В распоряжении Казаринова было всего одно неоспоримое доказательство – показания Наумова.
Казаринов приехал к нему в госпиталь. Его проводили на третий этаж, где в одноместной палате лежал Наумов. Казаринов помнил его совершенно беспомощным, укутанным бинтами. Теперь же в палате сидел крепкий паренек в тренировочном костюме.
Они поздоровались, и Казаринов сказал:
– Олег Сергеевич, мне придется допросить вас по всей форме.
– Допрашивайте. – Наумов улыбнулся и удобнее уселся на кровати.
– Я очень внимательно ознакомился с разыскным делом, которое вы вели, и, знаете, не нашел в нем ни одной ошибки.
– Была ошибка, – Наумов улыбнулся, – надо было его сразу вам передать. Как только пистолет «намбу» обозначился.
– А мы бы не приняли, – Казаринов усмехнулся, – система оружия еще не показатель политической направленности преступления.
– Да я знаю…
Олег встал, взял палочку, сделал по палате несколько неуверенных шагов. Потом прислонил палку к стене, сделал шаг, потом второй.
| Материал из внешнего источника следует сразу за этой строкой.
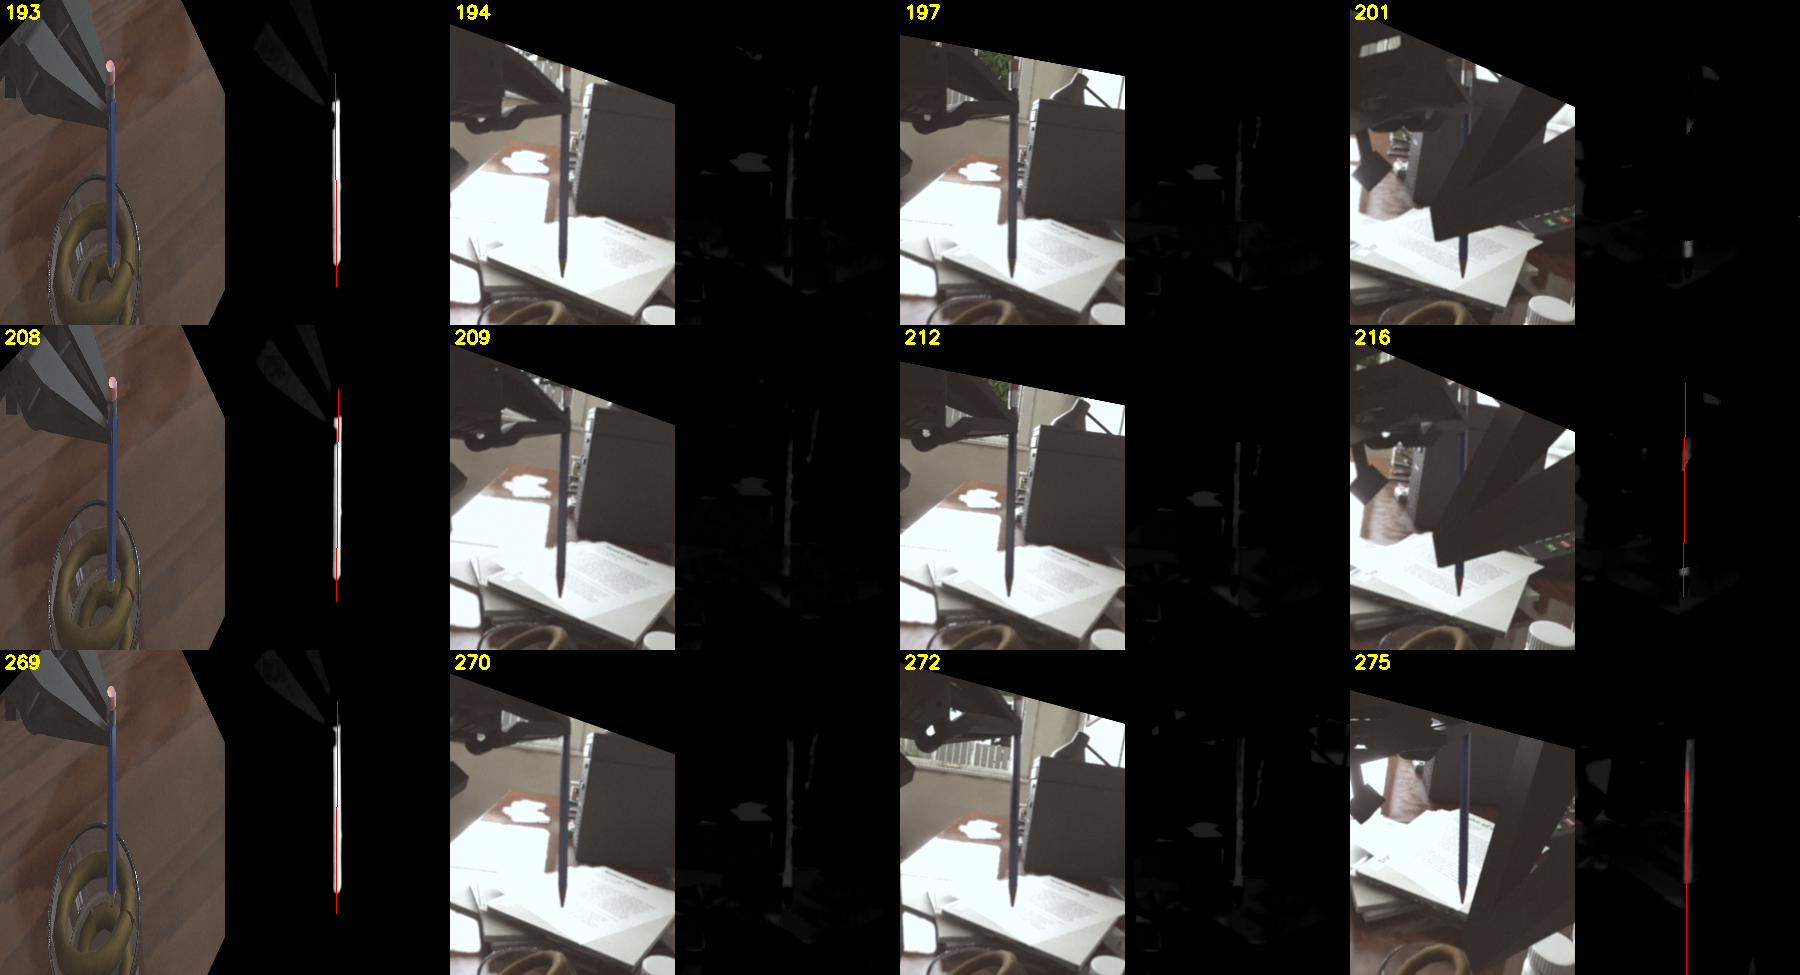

– Вы извините меня, Евгений Николаевич. Меня по новой прогрессивной системе лечат. Согласно ей я обязан давать ноге нагрузку в определенное время. Даже ночью. Вот и прыгаю так третий день.
И тут только Казаринов обратил внимание на график, висящий над кроватью Наумова, усмехнулся:
– Вам помогает нагрузка вообще или нагрузка по часам?
– По-моему, нагрузка вообще.
– Так бросьте себя мучить, занимайтесь, когда есть силы и настроение.
– Не могу, я врачу слово дал. Никто не хотел принять участие в этом эксперименте, а у парня работа горит. Да и потом вроде бы занят чем-то, а то здесь со скуки умрешь.
– Ладно, Олег Сергеевич, вернемся к делу.
– Знаете, Евгений Николаевич, конечно, в отношении пистолета я пошутил. Сейчас в нашей практике не только с пистолетом можно встретиться. Дело в другом. Я начал читать рукопись Бурмина и понял, что он о чем-то недоговаривает, главное оставляет для самого конца.
Ни на одну секунду я не сомневался в честности Брозуля и Лунева. А вот Субботин внушал мне некоторое опасение. Уж больно настойчиво расспрашивал меня о том, где я живу, когда домой вернусь и во сколько. Я, когда из Химок ехал, патрон в ствол загнал, поставил пистолет на предохранитель, а в переулке своем отстегнул ремешок кобуры. Только я, конечно, машины не ожидал. Думал, он меня в подъезде встретит.